Алиса посмотрела ему в глаза и кивнула.
— То, что он выпивал, ни для никого не секрет, — сказала она чуть враждебно. — Это ему никак не мешало, он всегда знал, когда ему на работу и когда пить нельзя. И никогда не напивался до свинского состояния. Ну… почти никогда, — поправилась она. — Иногда люди просто бессильны перед собственными слабостями.
— Так что он сказал вам про свои дела? Что хочет все бросить?
— Он часто говорил, что оно того не стоит, вся эта суета вокруг денег, что вообще люди переоценивают значение денег. И знаете, однажды он даже сказал, что все это — не шутки, и что с него хватит, и что он обязательно пошлет все к чертям… Да, он так и сказал: «Вот закончишь ты институт, Алиска, и я пошлю все к чертям. Уволюсь и уеду на дачу». Он сидел вот там, на том стуле напротив вас, — Алиса показала рукой. — Да, он был сильно пьян, сильнее обычного, потому что уже приехал домой пьяным, но я думаю, что-то его расстроило в тот день. Знаете, сильнее обычного.
— В какой день? Когда это случилось, примерно?
— Примерно? — Алиса склонила голову и закрыла глаза, сосредоточившись. — Это случилось летом, четырнадцатого июля, а время… была половина восьмого. Двадцать минут восьмого.
— С ума сойти, — не сдержался Иван, и Алиса еле заметно покачала головой, словно эта реакция ее раздражала.
— Не думайте, что это что-то сверхъестественное. Меня тренировали запоминать числа с самого детства, и я просто привыкла. Если мне нужно, я могу как бы… увидеть число, даже то, какого оно цвета и формы, — это все техника запоминания. Придаешь числу дополнительный параметр. Меня этому мама научила, мы с ней много играли, например в «быков и коров», когда мне исполнилось три года. Потом с папой тоже, хотя ему приходилось записывать все цифры на бумажке. Он-то их не мог так же запоминать, как я. Почему-то у него никогда не получалось.
— Быки и коровы? — переспросил Иван.
— О, это очень просто, такая развивающая игра, — кивнула Алиса. — Один человек запоминает число, а другой должен его отгадать. Например, вы можете запомнить хоть сейчас.
— Какое? Одно число? Цифру?
— Нет, именно любое, только нужно заранее согласовать его разрядность. Можете загадать двузначное, но играют и в трех-, и в четырехзначные, и в пяти-. Впрочем, дальше это куда сложнее, если не записывать. А играть очень легко. Вы загадали?

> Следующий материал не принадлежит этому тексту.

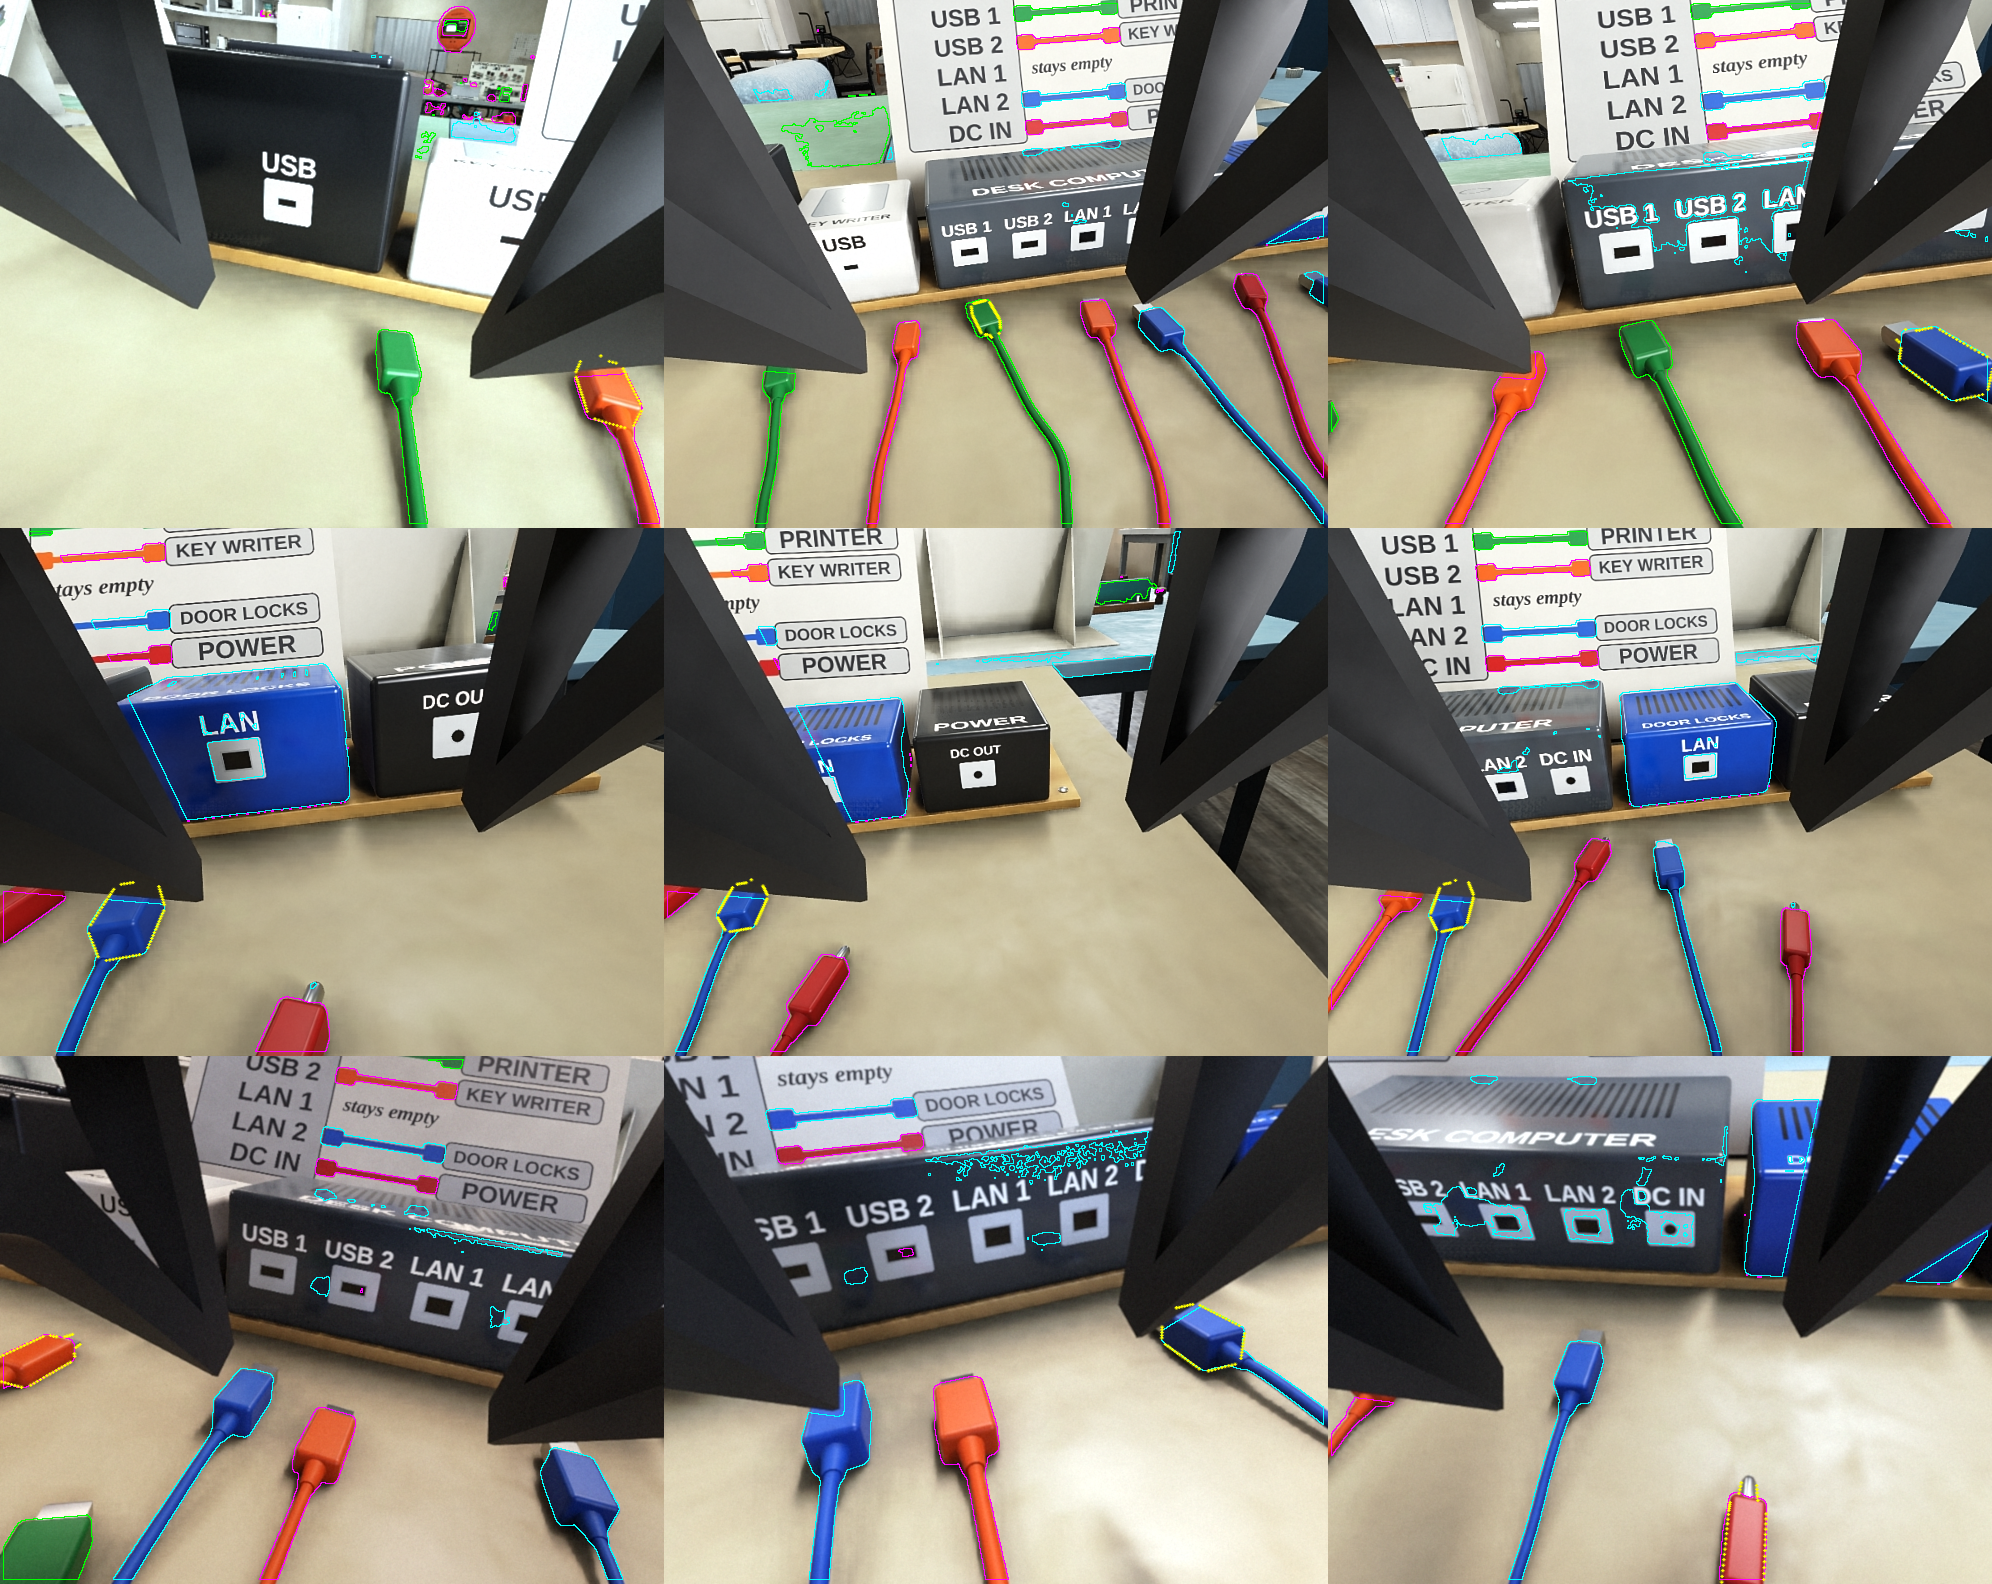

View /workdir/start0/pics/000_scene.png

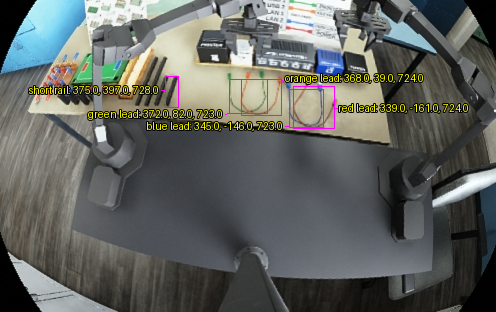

— Действительно, «легко», — хмыкнул Иван. — Ну, допустим, загадал. Сказать?
— Нет, вы что! Дальше я назову число. Например, скажу — пятьдесят шесть. Если я не угадала ни одной из ваших цифр в числе — скажете, что мимо. Если я угадала цифру, но она не в правильном месте, это «корова». К примеру, если вы загадали шестьдесят пять — получается, две коровы. Мне останется только поменять цифры местами. А если я угадала только одну позицию полностью, а одну угадала частично, цифра не на своем месте — скажете: «Бык и корова». Моя задача — угадать ваше число за самое маленькое количество попыток.